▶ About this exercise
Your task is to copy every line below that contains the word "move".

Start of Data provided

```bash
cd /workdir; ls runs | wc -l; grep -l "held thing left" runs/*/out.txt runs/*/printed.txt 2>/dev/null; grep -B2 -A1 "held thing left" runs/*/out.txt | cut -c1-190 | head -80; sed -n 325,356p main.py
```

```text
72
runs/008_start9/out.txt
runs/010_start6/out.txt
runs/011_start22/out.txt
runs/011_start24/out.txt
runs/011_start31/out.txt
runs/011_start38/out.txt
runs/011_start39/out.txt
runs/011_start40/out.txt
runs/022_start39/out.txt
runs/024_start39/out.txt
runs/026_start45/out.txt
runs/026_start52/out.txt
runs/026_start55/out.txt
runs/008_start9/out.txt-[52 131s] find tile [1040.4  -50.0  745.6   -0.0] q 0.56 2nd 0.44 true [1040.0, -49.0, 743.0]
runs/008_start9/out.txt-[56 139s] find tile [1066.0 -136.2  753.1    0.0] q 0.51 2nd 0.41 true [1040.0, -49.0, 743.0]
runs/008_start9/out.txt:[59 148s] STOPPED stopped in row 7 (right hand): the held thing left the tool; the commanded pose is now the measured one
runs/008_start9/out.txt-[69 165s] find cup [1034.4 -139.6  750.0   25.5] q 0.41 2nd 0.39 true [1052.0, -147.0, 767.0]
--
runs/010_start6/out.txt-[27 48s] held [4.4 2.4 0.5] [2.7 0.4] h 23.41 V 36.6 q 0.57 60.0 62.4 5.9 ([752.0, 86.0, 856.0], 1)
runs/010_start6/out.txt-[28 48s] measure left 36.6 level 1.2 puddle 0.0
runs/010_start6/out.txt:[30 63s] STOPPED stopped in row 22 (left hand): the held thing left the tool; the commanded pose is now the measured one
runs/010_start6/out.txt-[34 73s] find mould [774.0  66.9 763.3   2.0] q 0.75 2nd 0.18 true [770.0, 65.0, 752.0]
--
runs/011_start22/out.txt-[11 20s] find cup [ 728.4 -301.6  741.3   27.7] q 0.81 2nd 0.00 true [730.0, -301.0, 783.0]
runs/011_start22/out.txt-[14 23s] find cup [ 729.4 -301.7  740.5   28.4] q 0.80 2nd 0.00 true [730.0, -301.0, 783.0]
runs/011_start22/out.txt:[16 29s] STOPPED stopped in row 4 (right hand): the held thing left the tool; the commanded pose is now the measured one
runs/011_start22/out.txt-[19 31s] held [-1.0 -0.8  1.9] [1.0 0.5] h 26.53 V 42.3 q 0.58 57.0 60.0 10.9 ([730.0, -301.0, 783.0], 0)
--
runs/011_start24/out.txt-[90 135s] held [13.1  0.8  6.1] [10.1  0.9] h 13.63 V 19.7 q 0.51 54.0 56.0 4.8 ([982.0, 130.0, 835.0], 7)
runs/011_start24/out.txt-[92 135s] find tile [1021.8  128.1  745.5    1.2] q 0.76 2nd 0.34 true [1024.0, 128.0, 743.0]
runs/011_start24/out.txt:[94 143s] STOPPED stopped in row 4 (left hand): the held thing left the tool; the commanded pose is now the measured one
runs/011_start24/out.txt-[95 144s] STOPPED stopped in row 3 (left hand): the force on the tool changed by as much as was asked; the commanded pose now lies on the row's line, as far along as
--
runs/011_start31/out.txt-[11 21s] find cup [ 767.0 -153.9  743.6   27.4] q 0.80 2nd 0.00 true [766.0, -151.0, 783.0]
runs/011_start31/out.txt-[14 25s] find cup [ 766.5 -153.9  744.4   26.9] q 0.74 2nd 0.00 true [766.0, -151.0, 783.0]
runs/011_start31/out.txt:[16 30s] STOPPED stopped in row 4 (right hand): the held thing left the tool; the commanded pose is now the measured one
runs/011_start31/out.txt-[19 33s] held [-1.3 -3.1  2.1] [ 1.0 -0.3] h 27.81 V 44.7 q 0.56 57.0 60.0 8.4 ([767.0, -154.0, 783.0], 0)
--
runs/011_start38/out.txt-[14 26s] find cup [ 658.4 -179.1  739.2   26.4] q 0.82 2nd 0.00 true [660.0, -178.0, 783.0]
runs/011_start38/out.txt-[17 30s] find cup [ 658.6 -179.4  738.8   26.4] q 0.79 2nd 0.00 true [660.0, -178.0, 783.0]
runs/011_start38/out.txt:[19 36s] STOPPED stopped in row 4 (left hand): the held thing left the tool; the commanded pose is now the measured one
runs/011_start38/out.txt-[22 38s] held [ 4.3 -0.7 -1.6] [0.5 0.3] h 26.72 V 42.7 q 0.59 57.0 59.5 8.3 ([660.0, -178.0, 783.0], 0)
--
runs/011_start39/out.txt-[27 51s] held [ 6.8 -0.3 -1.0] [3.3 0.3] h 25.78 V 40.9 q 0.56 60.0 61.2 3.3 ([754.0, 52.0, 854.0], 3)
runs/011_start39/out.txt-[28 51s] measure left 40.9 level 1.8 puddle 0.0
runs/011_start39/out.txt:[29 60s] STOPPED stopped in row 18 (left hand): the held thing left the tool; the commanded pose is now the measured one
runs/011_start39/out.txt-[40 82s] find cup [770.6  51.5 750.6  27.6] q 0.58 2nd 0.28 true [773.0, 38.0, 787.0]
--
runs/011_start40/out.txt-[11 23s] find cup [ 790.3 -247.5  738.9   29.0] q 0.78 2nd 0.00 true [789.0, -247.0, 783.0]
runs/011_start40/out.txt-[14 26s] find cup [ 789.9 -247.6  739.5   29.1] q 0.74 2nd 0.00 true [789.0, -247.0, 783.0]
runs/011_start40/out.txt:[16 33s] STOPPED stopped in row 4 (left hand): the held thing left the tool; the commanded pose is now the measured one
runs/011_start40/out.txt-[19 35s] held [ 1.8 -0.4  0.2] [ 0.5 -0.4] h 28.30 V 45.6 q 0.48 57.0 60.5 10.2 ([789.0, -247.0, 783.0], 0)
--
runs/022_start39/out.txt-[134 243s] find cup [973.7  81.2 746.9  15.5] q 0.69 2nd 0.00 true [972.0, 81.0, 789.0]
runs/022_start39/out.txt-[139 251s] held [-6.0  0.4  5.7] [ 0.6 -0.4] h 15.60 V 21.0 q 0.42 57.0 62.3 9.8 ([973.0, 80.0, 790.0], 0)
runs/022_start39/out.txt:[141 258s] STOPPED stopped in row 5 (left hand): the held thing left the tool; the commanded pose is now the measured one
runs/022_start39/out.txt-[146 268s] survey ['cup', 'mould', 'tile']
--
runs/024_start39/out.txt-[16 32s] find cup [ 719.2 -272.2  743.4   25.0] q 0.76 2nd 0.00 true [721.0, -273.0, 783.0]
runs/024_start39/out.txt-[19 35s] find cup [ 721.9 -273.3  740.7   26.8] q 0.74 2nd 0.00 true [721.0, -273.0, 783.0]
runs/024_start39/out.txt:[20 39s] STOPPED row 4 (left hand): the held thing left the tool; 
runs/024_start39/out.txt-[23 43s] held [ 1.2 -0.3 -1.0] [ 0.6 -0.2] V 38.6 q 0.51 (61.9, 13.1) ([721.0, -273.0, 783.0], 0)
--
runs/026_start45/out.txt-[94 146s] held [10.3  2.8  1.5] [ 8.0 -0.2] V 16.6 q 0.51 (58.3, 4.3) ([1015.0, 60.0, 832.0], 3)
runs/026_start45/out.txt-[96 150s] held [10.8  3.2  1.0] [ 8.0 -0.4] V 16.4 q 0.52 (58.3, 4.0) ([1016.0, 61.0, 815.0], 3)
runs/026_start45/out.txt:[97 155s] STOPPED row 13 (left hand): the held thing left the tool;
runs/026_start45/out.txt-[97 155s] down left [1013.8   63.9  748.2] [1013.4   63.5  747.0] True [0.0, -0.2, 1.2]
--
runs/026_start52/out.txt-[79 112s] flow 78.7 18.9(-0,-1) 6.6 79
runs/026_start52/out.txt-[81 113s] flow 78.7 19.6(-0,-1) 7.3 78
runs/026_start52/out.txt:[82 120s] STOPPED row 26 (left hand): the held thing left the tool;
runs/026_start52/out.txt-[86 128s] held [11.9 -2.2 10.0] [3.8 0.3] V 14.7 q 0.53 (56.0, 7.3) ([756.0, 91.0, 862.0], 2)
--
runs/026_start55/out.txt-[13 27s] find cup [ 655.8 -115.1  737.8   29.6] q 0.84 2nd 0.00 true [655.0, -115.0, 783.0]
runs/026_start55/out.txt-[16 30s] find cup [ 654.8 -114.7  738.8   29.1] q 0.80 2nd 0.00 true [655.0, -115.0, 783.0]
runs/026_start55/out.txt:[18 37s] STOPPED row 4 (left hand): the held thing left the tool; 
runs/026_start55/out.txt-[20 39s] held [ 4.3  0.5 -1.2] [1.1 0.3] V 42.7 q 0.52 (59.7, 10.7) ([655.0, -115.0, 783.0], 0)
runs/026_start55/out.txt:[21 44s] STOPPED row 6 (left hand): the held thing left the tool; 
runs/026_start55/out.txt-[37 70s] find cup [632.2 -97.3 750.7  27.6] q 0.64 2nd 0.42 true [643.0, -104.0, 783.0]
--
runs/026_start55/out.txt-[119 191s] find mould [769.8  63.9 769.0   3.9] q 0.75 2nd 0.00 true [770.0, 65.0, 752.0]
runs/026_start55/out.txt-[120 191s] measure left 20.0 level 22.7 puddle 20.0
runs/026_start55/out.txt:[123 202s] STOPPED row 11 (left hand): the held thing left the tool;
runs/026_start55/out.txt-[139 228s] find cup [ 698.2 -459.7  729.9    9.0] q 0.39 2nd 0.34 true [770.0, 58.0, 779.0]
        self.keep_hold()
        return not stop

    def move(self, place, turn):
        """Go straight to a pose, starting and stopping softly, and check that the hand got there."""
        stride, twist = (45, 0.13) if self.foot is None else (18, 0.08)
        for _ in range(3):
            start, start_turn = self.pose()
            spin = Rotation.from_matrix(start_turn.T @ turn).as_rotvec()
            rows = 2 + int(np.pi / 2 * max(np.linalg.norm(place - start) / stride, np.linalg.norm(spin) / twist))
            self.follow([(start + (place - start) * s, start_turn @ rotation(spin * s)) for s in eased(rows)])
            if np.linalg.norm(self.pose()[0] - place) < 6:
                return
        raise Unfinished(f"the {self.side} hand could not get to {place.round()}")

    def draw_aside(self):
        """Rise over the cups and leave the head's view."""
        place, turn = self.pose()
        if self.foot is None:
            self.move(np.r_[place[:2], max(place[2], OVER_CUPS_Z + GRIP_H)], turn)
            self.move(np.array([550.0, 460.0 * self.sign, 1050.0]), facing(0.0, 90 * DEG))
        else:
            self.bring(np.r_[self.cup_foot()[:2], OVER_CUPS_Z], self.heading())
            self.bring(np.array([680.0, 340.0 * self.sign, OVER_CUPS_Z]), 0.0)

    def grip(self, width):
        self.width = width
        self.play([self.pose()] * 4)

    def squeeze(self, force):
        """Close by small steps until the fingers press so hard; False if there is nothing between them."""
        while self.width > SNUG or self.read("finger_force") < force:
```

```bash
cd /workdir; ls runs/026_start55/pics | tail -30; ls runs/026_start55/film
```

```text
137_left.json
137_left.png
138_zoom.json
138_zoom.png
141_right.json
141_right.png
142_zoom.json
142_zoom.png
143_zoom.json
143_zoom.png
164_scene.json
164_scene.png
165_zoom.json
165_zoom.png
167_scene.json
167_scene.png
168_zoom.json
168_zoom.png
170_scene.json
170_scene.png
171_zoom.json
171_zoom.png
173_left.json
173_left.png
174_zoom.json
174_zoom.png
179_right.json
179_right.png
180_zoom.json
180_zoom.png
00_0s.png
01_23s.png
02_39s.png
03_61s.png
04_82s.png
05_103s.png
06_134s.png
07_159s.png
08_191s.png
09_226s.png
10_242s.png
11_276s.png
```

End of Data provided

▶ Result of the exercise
    def move(self, place, turn):
            self.move(np.r_[place[:2], max(place[2], OVER_CUPS_Z + GRIP_H)], turn)
            self.move(np.array([550.0, 460.0 * self.sign, 1050.0]), facing(0.0, 90 * DEG))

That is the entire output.